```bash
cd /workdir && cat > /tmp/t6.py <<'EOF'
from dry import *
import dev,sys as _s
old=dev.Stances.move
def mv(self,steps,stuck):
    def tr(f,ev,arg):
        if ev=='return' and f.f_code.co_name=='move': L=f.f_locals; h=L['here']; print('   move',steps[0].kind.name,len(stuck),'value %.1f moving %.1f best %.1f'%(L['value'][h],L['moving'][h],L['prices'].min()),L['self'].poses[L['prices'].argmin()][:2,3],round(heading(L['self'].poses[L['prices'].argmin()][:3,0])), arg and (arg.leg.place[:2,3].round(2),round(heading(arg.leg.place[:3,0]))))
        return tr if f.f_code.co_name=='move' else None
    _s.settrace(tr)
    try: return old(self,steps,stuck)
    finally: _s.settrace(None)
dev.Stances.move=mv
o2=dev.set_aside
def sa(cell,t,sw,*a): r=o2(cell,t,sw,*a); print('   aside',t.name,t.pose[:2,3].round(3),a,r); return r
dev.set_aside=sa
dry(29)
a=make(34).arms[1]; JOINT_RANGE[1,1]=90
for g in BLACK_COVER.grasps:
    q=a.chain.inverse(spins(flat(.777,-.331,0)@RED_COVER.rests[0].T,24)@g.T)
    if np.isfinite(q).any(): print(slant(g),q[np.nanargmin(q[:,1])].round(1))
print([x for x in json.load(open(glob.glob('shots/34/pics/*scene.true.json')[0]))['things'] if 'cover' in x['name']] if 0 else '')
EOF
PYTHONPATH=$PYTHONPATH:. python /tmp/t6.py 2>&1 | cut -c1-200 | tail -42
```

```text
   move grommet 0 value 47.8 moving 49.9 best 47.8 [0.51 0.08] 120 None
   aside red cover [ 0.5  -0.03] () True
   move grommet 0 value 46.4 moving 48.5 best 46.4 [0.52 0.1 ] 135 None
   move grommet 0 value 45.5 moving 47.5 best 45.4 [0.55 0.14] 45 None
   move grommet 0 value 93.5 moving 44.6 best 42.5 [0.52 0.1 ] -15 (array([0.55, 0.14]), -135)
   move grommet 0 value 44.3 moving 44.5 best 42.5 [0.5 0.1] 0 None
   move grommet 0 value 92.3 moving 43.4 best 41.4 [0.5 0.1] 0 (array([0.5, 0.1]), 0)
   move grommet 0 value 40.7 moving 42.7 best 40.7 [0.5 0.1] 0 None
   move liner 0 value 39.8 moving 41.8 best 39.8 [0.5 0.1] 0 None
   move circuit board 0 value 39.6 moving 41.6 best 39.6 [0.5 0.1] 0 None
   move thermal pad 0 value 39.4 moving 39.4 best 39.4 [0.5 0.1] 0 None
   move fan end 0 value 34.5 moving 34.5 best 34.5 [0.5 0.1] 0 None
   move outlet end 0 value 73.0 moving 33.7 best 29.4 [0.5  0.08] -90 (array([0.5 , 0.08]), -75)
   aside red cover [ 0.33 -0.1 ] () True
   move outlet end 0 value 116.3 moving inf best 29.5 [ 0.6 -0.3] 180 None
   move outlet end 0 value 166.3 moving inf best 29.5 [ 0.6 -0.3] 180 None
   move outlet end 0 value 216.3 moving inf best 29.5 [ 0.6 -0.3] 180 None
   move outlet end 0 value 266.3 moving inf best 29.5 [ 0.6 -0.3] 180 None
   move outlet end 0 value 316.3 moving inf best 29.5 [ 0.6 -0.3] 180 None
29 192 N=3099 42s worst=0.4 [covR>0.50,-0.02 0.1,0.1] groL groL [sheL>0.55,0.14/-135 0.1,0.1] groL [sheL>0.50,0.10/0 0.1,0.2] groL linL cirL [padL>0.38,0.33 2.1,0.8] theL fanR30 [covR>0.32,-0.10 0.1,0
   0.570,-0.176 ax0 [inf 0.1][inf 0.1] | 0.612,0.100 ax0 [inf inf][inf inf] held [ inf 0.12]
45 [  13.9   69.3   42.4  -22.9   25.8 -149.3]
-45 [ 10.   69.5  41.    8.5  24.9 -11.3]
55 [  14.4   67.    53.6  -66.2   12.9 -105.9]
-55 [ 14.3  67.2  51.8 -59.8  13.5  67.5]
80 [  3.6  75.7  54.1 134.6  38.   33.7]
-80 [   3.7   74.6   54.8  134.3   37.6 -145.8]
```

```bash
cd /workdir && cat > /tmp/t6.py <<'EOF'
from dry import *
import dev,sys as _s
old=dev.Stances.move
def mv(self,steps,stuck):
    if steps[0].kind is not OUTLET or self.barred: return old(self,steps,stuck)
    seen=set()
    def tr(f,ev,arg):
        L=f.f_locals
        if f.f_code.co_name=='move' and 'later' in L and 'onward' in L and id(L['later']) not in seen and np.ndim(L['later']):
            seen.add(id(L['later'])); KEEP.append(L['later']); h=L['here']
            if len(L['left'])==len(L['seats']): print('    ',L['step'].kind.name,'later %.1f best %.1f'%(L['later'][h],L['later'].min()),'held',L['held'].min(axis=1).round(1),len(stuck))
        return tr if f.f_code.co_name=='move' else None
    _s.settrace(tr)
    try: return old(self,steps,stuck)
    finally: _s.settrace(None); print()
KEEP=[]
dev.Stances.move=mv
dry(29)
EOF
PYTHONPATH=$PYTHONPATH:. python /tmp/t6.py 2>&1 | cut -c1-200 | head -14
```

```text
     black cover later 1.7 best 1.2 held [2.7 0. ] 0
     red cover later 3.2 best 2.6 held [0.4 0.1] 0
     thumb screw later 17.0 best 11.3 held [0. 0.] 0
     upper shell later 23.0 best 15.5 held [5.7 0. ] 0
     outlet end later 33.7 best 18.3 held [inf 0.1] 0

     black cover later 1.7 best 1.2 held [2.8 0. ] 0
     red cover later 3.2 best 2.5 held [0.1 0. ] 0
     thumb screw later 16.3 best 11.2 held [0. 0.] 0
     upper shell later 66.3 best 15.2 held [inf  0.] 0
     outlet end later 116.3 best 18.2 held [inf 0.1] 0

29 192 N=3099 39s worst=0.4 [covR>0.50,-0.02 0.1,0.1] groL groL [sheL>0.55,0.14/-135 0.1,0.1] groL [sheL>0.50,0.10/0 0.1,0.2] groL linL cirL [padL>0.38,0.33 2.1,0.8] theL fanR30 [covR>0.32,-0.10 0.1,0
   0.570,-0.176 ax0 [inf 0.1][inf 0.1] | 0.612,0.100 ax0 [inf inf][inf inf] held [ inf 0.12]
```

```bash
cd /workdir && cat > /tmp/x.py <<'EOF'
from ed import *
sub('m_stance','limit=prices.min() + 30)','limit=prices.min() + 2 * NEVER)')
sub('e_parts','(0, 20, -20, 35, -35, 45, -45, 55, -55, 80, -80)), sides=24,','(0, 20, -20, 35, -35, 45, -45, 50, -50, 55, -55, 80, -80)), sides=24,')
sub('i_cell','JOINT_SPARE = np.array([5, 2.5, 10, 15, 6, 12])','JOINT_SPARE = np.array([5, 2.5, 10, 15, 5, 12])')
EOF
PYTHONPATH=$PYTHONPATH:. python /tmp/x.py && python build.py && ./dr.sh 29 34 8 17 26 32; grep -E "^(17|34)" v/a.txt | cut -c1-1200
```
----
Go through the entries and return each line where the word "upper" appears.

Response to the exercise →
     upper shell later 23.0 best 15.5 held [5.7 0. ] 0
     upper shell later 66.3 best 15.2 held [inf  0.] 0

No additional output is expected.